Tuesday, September 25, 2007

Circus Freaks

I have not been to a circus since I was 13 years old, or so, but I have loved them all my life. I love that they are peculiar, that they are theatrical, and that they embraced the absurd side of performance long before the theater did. Yes, Beckett's world is bizarre, but wouldn't you like to see Estragon, Vladimir, Pozzo, Lucky (obviously not Godot), Malloy, and Krapp shove their way out of a tiny Peugeot and then light each others' pants on fire?

Since the last time I attended a circus I was still at an age when pairing a too-large Victoria's Secret dress with a sickly yellow thrift store blouse seemed like a good idea, I've had to seek my pleasures elsewhere. You can find an aura of big tops and organ music in the later Tom Waits album, which are full of dissonance, sadness, and vocal sepia tones. And one can always appreciate the idiosyncratic complexities of the average human mind (today in the course of a conversation with a friend we both paused to wonder: how do you transpose physical distance into quick breaths or heartbeats? What's the multiplier when you're walking, running, swimming, or riding an elephant?).

But the thing that has always made me feel closest to my own dark uncertainty that reality means anything at all (besides maybe drinking too much whiskey - but that is cheating and makes me vomit) is books. Surprise! (no.)

While reading a review of the seventh installment of Harry Potter on Salon.com, the idea was suggested that a good piece of fantasy literature will provide you with a "shiver of awe."* As a young reader I could not get enough fantasy - that was where I lived and what I breathed. I can remember certain favorites - Half Magic, Dealing with Dragons, The Hobbit & The Lord of the Rings trilogy (of course...read to me by my father, who kindly skipped over the Elven songs when my siblings and I were young and impatient. Now, those are some of my favorite parts) - and most of them, I believe, had the quality of awe. These books (and there were many more that I'm not remembering offhand; like I said, I read all the time) made me deeply, seethingly jealous. I wanted to live in their worlds instead of my own, where bravery had no bearing and there were no parameters for adventure.

As I got older, I switched magical realism in for fantasy literature most of the time - school has a way of teaching one to do so. But some of my finest reading experiences have come from returning to the land of my childhood, picking something up or reading something anew (in some cases, even reading something aloud). Although I'm still jealous of the characters in books like The Golden Compass (which I'm re-reading now) and Momo, something different happens to me now when I read about them. I suppose I am inspired - and why does that seem like such a silly way to say it? - since it was these books, after all, which made me want to write in the first place. And so new ideas come streaming out of me, interweaving with those in the books themselves. My life becomes a part of their lives - as I wanted all along.

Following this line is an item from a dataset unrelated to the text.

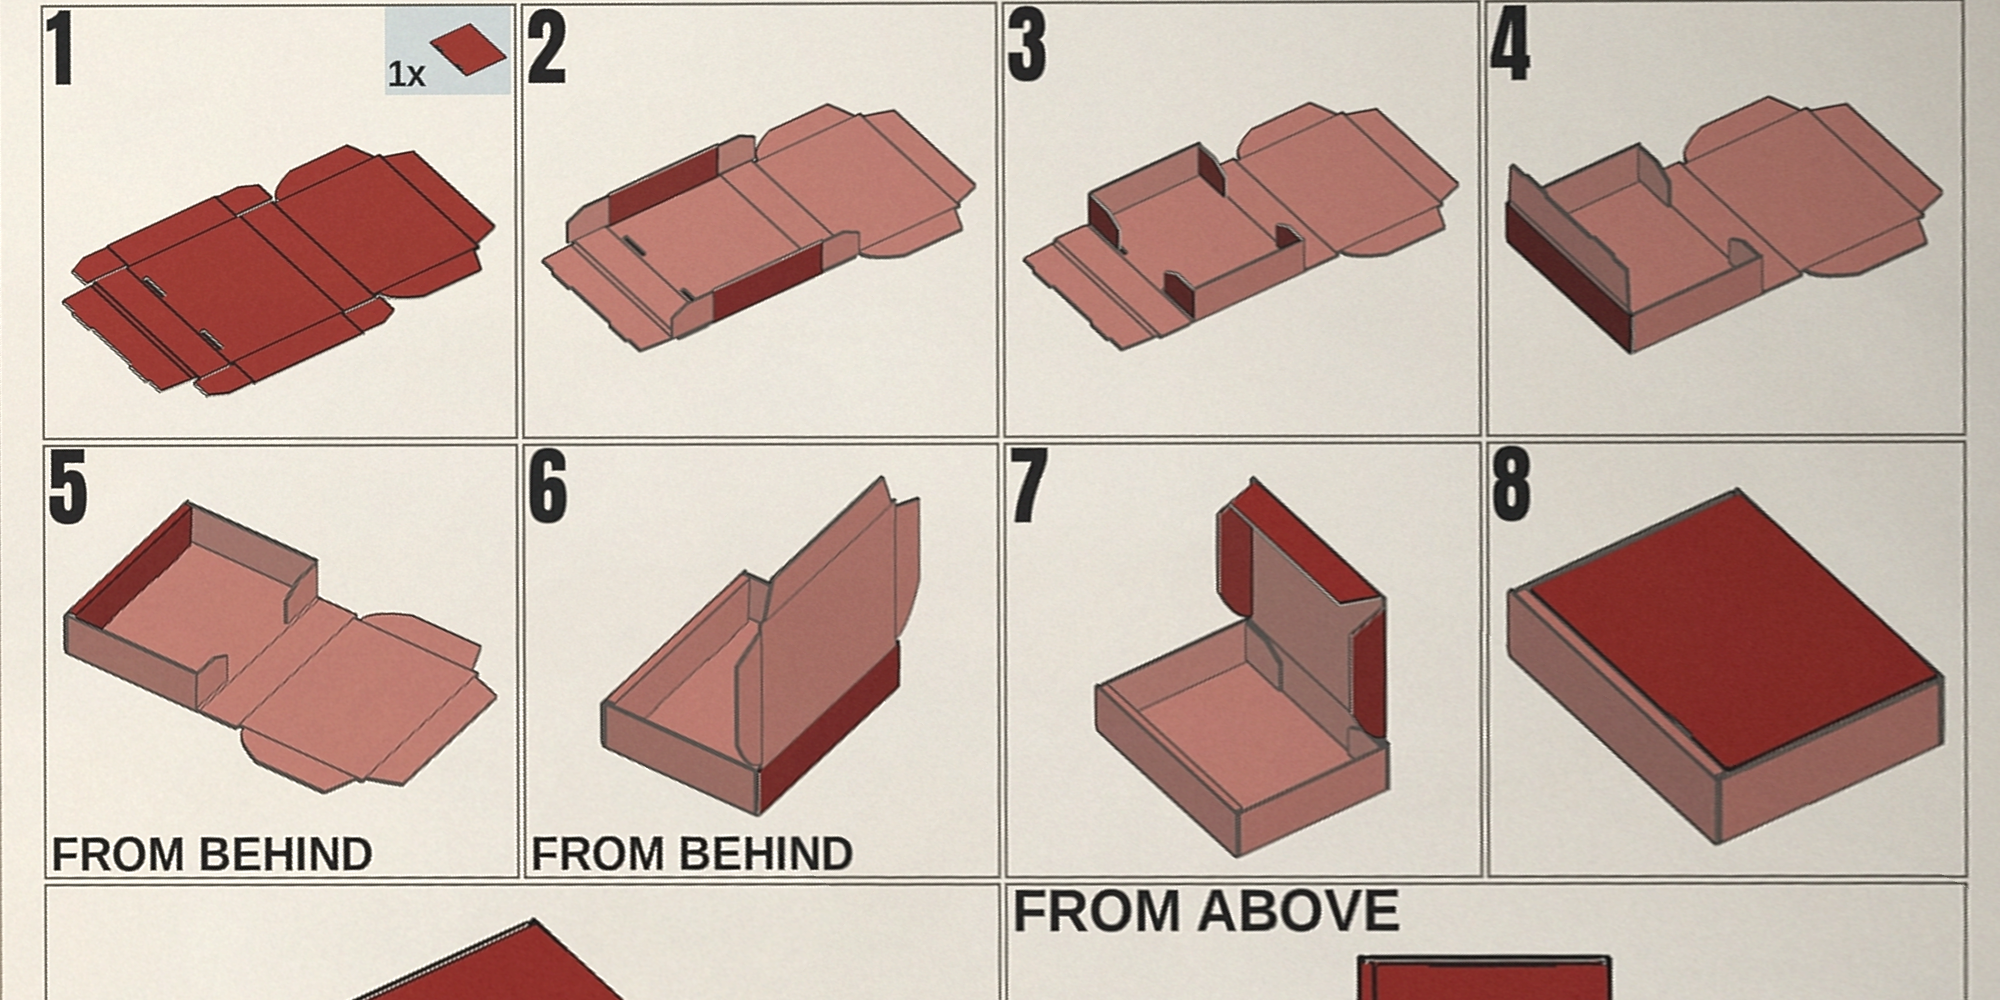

An illustrative example: when I was about 15 I read the tale of the peculiarly warped journey portrayed by Brooke Stevens in The Circus of the Earth and the Air. In this book the world of one man comes unhinged when his wife disappears into a magician's trick at an illusive and mercurial circus performance. He follows her to the seeming ends of the earth - a madman's opus, a religious fanatic's dream, an island on which the theatre is worshipped by an army of actors, stuntsmen, and mercenaries. I have not read the book in years, but when I did it became a test of sorts, helping me sift through the world: I made everyone I could read it, and all of my friends either loved it or hated it. Any lukewarm reactions drove me away, pointing to what I assumed was a lack of passion and a lack of possibilities.





* Of course, this reminds me uncomfortably of the much-teased "shock and awe" campaign of the Iraq war. It makes sense though, really: a good fantasy novel and a successful imperial war campaign both seek to unsettle their target audiences, causing them to question, for whatever length of time, their grasp on reality.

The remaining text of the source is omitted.